Friday Roundup
From the Department of Silly Walks. That's Antonin Scalia, no less, sporting the chapeau that allowed him to win the Grand Prize for Goofiest Hat at the Edgerton, MN, county fair last summer. Actually, it's the headgear he chose to wear at the presidential inauguration last week. The hat was a replica of that worn in the famous portrait of Thomas More, who served as Chancellor of England and was condemned to death for refusing to recognize King Henry VIII's divorce from Catherine of Aragon. More's last words were, "I am the king's good servant, but God's first," and Scalia's choice of this particular headgear led to all manner of speculation as to whether he was making a political statement rather than a fashion one. As one scribe put it,
Wearing the cap of a statesman who defended liberty of church and integrity of Christian conscience to the inauguration of a president whose policies have imperiled both: Make of it what you will.
Well, yeah, but then again, maybe sometimes a goofy hat is just a goofy hat.
Onward with the arts. Scalia's major accomplishment, of course, is the acceptance of originalism as a desired means of constitutional interpretation. Perhaps the desired means: in DC v. Heller, the arguments of both the majority and the dissent focused on what the Framers meant when they adopted the 2nd Amendment, rather than what that might have to do in a time which allows individuals to use weapons with destructive capabilities that couldn't have been imagined in 1790. The way things might turn out, in the near future Scalia and his doctrinal brethren might have to try to grapple with whether the Framers would have intended the 1st Amendment to cover the right of porn producers not to have the performers wear condoms.
Lost in the hullabaloo over the election of a president, 34 senators, and 435 congresscritters last November was passage of Measure B in Los Angeles. Pushed by the AIDS Healthcare Foundation, it requires that anyone producing a porn movie in Los Angeles -- and L.A. is the porn capital of the world, employing about 10,000 people there -- has to ensure that male performers wear condoms during the filmed sex acts.
The law is idiotic, of course. It's not so much Big Brother, as Creepy Little Brother: you mean we're going to pay tax dollars to have public employees drop in on porn sets and watch sex scenes? Maybe have a special unit, called the Prophylactic Police?
Of course, arguing the validity of the law gets you only so far in court, since you're wandering around in the Rational Basis desert. You need to bring a constitutional right into the mix, which will get you into Strict Scrutiny Land. And lo and behold, here comes the 1st Amendment, ready to do our bidding. The theory is something like "forced expression," that is, that you're being forced to produce porn movies with the actors wearing condoms, and that this is thus a content-based restriction that's prohibited by the 1st Amendment. Or something like that. This guy has a long article explaining the intricacies of the argument, and I actually managed to get through the whole thing without giggling.
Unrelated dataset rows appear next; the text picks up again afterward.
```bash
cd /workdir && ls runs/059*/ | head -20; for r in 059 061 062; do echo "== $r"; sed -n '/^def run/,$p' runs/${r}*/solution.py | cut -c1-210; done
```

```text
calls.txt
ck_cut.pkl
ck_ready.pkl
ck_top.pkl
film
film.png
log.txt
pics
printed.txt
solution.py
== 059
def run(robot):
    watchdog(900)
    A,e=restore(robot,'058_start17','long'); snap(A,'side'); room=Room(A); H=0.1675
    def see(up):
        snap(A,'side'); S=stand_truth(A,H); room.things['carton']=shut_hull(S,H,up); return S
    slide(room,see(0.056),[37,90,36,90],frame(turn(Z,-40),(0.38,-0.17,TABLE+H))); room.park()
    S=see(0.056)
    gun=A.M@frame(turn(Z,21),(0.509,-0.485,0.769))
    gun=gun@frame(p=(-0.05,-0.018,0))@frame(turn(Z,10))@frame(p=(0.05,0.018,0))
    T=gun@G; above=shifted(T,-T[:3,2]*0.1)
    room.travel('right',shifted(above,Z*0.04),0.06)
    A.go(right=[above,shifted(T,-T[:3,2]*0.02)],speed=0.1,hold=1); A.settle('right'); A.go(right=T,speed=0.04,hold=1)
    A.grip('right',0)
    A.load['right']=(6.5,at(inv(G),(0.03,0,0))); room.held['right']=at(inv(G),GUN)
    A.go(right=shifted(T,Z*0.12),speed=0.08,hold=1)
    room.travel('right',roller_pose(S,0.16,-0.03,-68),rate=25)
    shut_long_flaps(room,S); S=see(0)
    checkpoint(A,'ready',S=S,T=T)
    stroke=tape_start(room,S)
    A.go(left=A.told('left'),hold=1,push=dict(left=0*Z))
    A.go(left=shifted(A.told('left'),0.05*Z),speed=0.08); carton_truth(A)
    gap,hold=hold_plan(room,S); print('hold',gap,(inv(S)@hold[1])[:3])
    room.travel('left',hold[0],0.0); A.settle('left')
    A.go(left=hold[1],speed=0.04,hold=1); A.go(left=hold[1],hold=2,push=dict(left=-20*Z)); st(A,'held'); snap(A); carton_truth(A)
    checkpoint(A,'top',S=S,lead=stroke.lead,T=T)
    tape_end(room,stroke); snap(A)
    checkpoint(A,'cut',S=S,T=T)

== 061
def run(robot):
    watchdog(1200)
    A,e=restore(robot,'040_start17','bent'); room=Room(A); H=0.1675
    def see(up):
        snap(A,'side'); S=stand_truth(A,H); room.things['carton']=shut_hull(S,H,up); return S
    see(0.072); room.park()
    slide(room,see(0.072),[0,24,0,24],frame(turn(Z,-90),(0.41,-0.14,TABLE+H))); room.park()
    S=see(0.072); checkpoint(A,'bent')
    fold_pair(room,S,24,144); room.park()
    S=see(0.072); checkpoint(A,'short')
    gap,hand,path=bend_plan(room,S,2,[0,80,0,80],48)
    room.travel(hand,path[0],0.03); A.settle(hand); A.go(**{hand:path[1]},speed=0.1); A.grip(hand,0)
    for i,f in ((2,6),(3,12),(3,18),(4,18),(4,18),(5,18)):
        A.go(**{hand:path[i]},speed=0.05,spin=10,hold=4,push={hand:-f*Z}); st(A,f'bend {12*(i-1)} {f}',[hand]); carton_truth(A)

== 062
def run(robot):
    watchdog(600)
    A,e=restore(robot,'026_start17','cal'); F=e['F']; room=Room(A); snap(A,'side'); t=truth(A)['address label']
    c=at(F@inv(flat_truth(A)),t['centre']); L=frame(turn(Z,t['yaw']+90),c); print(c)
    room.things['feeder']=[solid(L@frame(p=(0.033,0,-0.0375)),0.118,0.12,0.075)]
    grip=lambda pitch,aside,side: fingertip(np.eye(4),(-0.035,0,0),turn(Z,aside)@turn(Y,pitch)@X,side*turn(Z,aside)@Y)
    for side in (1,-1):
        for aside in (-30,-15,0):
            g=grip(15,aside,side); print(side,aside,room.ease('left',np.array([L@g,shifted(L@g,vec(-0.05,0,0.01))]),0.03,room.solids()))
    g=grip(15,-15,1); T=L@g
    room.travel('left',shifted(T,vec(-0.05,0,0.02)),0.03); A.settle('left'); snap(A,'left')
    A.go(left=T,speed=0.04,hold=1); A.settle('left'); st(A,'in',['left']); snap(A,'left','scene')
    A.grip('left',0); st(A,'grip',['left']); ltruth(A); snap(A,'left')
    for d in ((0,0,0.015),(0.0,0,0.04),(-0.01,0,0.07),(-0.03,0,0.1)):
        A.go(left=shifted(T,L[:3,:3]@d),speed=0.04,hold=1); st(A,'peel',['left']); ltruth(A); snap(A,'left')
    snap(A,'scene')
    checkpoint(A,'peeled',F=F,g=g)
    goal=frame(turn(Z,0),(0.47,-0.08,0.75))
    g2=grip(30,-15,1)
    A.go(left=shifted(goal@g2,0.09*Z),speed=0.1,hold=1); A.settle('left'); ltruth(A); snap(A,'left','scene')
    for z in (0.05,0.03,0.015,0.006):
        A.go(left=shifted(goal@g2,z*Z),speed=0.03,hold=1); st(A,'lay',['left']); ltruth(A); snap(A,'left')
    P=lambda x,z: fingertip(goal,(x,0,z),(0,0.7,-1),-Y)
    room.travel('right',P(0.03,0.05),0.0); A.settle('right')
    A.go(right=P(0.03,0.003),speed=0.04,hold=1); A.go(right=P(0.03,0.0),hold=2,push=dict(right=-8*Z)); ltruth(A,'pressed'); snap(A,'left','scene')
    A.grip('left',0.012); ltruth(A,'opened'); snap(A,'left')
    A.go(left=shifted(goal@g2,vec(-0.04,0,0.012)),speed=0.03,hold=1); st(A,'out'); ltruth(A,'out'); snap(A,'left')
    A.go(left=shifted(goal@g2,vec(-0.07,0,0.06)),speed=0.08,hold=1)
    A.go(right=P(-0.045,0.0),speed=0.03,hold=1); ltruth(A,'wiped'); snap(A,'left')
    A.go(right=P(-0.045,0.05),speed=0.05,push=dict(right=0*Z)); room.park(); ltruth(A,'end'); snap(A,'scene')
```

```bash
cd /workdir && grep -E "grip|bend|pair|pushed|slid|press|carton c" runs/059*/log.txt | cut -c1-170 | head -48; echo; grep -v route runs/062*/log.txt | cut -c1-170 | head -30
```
Small town, U.S.A. At the risk of making it seem like Beavis and Butthead co-authored today's post, I'll note that yet another sex case brings up constitutional issues. Seems that Kennebunk, Maine, has taken up the unlikely role of the Soddom and Gomorrha of the frozen Northeast. According to authorities, Alexis Wright was actually using her Zumba Dance Studio as a front for prostitution, with the help of Mark Strong. This earned the two indictments on a combined 165 counts. Forty-six of them related to Strong videotaping Wright having sex with the customers, without the customers' knowledge, under a criminal statute prohibiting invasion of privacy.
Now, if your first thought upon reading that last sentence was, "who has a reasonable expectation of privacy in paying to have sex in a dance studio?" you too can be a judge, because that's what the judge in Strong and Wright's case thought about. It's more complicated than that, of course, as you know from 4th Amendment law: the issue is whether the person has a subjective expectation of privacy which the public views as objectively reasonable. But not too complicated; the judge decided that whatever expectation the johns had, society wasn't willing to regard that as reasonable, and tossed those counts.